Article 1 of the Convention. Acts of anti-union discrimination. In its previous comments, the Committee had pointed out that section 18 of Act No. 4688 (Public Servants Trade Unions Act), while generally prohibiting acts of anti-union discrimination, did not impose sufficiently dissuasive sanctions and requested the Government to transmit any provisions containing sufficiently dissuasive sanctions to enforce section 18 of the Act and to provide information on any cases in which such sanctions have been applied.
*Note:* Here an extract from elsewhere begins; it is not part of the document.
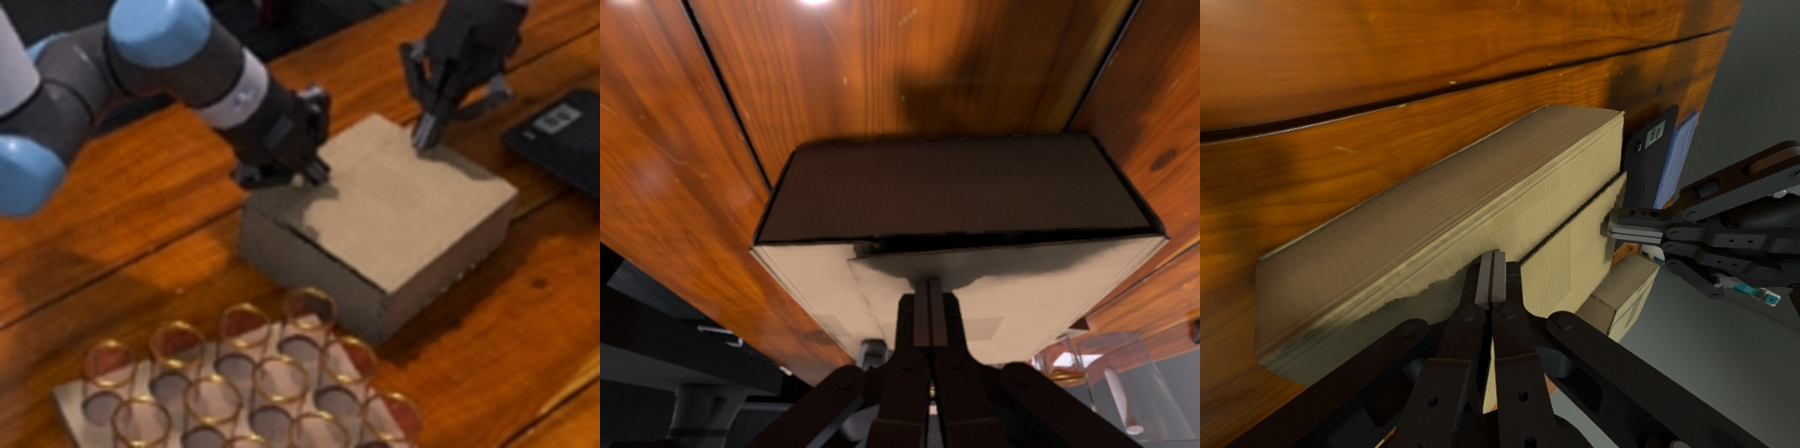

The Committee observes that the Government had submitted information on the relevant legislative provisions sanctioning acts of anti-union discrimination and that this information had been duly noted by the Committee in its comments on application of Convention No. 98 in 2008. The Committee regrets, however, that no information has been provided by the Government on cases in which sanctions to enforce provisions prohibiting anti-union discrimination have been imposed and therefore reiterates its request.

Article 4. Collective bargaining. The Committee recalls that it in previous comments, it noted that sections 3(a) and 15 of Act No. 4688 denied several categories of public servants the right to organize and consequently the right to collective bargaining, as the definition of a public employee in section 3(a) refers only to those who are permanently employed and have finished their trial periods and section 15 lists a number of public employees (such as lawyers, civilian civil servants at the Ministry of National Defence and the Turkish armed forces, etc.) who are prohibited from joining trade unions. The Committee notes the Government’s intention to amend Act No. 4688 following the entry into force, on 12 September 2010, of the Law amending the Constitution. The Committee once again recalls that a distinction must be drawn between, on the one hand, public servants who by their functions are directly employed in the administration of the State (for example, in some countries, civil servants employed in government ministries and other comparable bodies, as well as ancillary staff) who may be excluded from the scope of the Convention and, on the other hand, all other persons employed by the Government, by public enterprises or by autonomous public institutions, who should benefit from the guarantees provided for in the Convention (see General Survey on Freedom of Association and Collective Bargaining, 1994, paragraph 200). The Committee trusts that Act No. 4688 will be soon amended and that the final text will take fully into account its comments above.

Finally, with regard to the procedure of collective bargaining in the public service, the Committee refers to its observation on the application of Convention No. 98.